Либо мошенник, либо с приветом, подумал я, продолжая потягивать пиво. Мужик невесело усмехнулся и, как будто прочитав мои мысли, укоризненно покачал головой:

— Вижу, вы мне не верите. В таком случае позвольте, я расскажу вам историю своей жизни.

Что оставалось делать? Кивнув, я налил себе очередной стакан.

Рассказ Кубы

Наперед предупреждаю, что образование у меня не ахти какое, и красиво выражать свои мысли, как это делают наши великие поэты, писатели, кинорежиссеры и авторы научных книжек, я не умею. Замечу только, что помыкался я будь здоров как. А чтоб не быть голословным, скажу, что в деревушке Зажече, где я увидел свет, у отца с матерью нас было шестеро. Отец мой был кузнецом видным и не отказывал себе в удовольствиях.

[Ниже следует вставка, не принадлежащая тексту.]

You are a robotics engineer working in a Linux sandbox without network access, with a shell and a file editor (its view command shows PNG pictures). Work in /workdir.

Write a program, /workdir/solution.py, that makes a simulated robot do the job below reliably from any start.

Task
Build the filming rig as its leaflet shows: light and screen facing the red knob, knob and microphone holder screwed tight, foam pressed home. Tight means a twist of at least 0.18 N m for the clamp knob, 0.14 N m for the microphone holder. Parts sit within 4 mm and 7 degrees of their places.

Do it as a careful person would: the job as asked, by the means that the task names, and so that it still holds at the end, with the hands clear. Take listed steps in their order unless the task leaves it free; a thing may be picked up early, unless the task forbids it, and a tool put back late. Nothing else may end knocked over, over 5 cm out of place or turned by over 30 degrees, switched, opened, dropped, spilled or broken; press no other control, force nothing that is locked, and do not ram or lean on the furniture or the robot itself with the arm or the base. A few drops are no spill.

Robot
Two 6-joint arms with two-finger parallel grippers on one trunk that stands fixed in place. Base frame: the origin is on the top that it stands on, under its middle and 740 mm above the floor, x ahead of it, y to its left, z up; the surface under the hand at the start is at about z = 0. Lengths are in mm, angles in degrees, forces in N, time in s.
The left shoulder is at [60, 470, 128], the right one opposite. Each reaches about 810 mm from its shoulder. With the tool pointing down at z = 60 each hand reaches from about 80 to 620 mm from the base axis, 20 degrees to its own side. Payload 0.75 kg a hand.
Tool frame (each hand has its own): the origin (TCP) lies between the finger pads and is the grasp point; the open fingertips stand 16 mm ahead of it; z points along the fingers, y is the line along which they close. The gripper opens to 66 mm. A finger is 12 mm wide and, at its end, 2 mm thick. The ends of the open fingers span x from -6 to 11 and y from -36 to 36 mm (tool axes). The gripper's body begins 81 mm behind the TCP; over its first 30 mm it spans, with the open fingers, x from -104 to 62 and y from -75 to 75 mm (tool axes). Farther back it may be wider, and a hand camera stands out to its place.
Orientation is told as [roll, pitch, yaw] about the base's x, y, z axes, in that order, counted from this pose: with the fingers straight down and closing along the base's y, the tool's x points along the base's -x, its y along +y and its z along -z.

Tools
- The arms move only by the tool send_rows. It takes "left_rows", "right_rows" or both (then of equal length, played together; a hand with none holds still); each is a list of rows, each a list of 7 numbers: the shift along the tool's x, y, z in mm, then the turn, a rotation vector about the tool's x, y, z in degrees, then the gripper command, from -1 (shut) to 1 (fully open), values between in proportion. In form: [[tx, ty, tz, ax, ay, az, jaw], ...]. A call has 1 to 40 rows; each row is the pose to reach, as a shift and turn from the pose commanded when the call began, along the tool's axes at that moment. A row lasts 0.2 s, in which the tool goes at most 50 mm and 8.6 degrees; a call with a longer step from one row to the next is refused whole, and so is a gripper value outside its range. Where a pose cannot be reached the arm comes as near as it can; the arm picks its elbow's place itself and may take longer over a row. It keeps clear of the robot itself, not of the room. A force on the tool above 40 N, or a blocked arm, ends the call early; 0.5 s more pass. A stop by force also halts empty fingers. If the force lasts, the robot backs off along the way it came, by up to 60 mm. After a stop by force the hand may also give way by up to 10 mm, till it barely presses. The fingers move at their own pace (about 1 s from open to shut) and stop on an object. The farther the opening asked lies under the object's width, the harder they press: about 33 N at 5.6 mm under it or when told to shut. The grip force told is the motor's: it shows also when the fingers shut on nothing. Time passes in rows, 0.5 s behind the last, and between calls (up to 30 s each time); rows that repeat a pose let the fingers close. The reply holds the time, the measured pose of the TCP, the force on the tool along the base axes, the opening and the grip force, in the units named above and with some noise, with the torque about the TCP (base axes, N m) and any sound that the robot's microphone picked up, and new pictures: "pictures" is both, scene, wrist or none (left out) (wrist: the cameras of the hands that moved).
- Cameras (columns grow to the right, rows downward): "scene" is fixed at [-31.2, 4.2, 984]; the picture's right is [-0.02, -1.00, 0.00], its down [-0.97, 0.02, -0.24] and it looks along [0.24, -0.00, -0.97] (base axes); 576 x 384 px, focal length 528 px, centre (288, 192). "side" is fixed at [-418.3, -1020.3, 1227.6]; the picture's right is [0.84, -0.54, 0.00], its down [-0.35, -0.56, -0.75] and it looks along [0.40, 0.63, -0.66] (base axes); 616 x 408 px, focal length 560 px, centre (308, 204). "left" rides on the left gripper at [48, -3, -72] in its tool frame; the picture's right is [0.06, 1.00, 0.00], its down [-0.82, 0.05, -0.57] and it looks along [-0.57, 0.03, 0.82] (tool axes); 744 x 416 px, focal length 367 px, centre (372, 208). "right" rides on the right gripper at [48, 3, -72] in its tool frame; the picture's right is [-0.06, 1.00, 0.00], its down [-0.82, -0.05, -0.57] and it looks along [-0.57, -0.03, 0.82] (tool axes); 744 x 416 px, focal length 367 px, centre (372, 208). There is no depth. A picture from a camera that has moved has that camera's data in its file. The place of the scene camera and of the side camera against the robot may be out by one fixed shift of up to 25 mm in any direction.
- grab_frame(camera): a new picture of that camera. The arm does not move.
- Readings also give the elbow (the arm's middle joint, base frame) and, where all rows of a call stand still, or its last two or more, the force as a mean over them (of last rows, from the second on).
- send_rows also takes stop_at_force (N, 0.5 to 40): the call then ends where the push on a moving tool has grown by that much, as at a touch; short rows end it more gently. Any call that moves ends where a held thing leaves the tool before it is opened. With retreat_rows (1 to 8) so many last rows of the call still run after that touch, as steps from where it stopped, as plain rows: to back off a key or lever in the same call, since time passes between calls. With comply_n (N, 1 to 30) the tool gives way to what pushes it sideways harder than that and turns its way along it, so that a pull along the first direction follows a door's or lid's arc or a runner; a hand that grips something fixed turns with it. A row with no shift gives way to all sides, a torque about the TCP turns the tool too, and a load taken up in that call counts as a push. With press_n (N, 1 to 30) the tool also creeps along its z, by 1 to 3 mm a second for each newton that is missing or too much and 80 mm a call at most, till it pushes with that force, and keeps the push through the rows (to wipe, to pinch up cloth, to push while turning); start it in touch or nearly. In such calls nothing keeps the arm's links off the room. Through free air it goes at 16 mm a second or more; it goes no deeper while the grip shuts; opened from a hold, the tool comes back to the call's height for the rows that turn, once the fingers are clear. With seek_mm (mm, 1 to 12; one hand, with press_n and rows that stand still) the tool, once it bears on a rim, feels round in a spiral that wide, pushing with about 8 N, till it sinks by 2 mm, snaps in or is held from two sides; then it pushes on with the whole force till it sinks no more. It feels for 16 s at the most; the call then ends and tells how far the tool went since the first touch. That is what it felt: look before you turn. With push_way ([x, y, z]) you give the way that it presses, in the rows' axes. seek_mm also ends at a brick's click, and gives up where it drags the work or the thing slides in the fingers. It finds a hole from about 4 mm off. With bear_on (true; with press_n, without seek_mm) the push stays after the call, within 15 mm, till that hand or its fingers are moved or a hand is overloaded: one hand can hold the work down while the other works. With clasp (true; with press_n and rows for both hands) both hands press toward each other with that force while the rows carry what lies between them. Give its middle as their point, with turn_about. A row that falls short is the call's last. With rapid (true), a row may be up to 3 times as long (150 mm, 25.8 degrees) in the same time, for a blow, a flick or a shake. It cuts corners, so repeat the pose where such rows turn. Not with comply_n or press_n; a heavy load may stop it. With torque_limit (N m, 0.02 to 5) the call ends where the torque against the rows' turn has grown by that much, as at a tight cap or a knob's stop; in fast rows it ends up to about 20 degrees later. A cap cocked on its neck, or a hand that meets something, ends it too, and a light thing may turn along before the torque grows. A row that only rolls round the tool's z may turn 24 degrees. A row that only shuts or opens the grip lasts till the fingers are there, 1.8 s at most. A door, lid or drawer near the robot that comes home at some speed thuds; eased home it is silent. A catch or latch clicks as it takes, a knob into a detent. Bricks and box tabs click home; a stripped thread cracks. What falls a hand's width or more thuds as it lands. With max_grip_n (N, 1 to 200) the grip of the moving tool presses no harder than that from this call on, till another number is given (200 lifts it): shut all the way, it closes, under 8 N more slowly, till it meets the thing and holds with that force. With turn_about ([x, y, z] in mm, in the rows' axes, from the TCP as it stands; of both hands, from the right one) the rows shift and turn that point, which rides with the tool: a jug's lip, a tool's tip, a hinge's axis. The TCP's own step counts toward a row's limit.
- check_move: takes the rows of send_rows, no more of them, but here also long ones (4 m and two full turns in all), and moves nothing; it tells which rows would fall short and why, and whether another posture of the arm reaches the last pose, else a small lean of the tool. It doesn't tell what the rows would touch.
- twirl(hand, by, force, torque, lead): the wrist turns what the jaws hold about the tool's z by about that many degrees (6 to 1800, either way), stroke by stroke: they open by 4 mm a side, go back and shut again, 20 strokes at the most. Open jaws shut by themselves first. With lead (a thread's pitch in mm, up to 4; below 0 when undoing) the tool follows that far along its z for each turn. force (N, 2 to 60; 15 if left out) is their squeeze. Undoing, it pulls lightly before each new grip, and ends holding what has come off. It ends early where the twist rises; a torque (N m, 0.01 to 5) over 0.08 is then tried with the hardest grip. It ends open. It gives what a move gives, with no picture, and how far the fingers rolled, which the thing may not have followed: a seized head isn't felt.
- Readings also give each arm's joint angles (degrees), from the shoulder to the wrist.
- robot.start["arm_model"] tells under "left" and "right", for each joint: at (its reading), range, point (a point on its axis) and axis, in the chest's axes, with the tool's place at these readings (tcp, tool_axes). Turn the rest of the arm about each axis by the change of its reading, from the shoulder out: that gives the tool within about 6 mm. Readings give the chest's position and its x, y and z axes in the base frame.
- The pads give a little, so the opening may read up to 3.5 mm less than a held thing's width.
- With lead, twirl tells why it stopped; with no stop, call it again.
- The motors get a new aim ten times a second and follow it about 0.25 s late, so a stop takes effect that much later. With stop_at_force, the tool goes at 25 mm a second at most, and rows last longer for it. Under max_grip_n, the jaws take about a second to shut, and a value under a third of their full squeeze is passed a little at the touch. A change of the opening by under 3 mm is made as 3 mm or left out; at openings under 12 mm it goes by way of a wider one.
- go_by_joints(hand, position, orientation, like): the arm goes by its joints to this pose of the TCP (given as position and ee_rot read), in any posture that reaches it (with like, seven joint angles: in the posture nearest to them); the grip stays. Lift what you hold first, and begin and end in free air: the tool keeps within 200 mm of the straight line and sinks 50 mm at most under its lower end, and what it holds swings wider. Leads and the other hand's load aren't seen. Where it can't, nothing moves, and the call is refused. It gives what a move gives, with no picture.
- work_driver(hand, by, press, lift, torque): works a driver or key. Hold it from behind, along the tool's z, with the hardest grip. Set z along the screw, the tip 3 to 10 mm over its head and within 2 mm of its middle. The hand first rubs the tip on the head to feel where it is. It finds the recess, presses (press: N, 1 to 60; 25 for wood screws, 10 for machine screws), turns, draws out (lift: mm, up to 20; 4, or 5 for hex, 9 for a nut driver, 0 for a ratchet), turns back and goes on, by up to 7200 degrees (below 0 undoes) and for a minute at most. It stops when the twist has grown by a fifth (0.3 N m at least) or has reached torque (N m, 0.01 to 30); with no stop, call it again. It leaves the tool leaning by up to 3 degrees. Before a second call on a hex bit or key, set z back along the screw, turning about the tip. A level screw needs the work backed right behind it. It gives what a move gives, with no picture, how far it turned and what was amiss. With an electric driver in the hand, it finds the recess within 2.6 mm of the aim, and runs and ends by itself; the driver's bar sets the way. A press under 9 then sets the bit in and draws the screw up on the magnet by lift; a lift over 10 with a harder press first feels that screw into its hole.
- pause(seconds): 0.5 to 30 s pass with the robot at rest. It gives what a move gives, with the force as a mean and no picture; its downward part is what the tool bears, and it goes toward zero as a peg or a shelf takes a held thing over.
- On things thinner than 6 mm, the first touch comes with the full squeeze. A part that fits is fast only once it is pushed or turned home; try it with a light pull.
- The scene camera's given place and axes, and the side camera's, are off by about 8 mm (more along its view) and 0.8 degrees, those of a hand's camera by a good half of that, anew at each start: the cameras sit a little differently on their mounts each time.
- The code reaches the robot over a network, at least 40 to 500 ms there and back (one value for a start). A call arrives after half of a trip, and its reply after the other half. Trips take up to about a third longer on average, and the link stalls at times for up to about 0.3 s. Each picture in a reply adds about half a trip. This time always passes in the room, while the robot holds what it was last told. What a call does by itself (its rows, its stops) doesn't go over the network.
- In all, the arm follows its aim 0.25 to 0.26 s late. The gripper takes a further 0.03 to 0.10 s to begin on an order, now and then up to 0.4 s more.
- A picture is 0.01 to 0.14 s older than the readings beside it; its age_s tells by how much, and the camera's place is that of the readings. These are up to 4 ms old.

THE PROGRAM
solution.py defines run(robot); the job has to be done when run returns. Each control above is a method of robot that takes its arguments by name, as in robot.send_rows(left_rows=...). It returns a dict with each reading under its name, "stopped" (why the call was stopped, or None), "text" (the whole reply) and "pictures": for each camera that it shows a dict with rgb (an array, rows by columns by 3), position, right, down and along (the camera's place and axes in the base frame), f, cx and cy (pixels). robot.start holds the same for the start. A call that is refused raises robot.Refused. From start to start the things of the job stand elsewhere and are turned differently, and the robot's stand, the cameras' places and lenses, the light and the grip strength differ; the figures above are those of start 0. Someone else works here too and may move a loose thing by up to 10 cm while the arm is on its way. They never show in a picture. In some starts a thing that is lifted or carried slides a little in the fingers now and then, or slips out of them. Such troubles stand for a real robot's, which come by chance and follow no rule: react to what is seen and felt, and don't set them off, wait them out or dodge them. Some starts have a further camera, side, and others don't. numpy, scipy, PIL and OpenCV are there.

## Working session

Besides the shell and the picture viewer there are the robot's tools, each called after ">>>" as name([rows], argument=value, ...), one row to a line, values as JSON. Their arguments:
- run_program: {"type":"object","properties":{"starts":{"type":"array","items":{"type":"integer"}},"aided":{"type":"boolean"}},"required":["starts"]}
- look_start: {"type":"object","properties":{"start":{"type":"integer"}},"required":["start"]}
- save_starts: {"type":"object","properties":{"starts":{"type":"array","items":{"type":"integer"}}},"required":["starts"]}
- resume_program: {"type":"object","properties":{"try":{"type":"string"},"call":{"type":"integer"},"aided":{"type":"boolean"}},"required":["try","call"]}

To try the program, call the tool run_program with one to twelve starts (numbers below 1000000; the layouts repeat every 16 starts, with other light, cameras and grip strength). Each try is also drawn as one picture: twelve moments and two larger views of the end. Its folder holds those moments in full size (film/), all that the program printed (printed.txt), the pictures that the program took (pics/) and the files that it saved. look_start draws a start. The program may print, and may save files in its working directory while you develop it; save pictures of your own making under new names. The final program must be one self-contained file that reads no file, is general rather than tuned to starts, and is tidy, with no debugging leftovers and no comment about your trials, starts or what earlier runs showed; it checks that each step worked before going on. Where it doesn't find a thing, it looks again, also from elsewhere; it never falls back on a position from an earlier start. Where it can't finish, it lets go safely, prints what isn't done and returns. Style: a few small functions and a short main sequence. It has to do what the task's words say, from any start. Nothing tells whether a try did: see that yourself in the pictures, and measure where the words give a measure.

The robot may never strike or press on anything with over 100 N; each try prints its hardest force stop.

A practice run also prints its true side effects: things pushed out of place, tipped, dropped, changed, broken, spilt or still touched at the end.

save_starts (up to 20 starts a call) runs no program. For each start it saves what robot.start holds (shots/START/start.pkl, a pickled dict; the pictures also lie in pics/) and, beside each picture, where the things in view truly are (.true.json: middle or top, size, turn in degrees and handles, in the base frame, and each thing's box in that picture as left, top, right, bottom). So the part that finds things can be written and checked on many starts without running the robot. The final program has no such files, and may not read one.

Жили мы в страшной нужде, и в пять лет единственным подарком ко дню рождения мне была хворостина — коров пасти. Вскоре мать объявила нам, что к ноябрю ждет хворобы. Потребовала от отца прекратить гулянки и всерьез задуматься, потому что он теперь единственный глава семьи. Но к тому времени дело уже зашло — отец пустился во все тяжкие и вдобавок окончательно разленился.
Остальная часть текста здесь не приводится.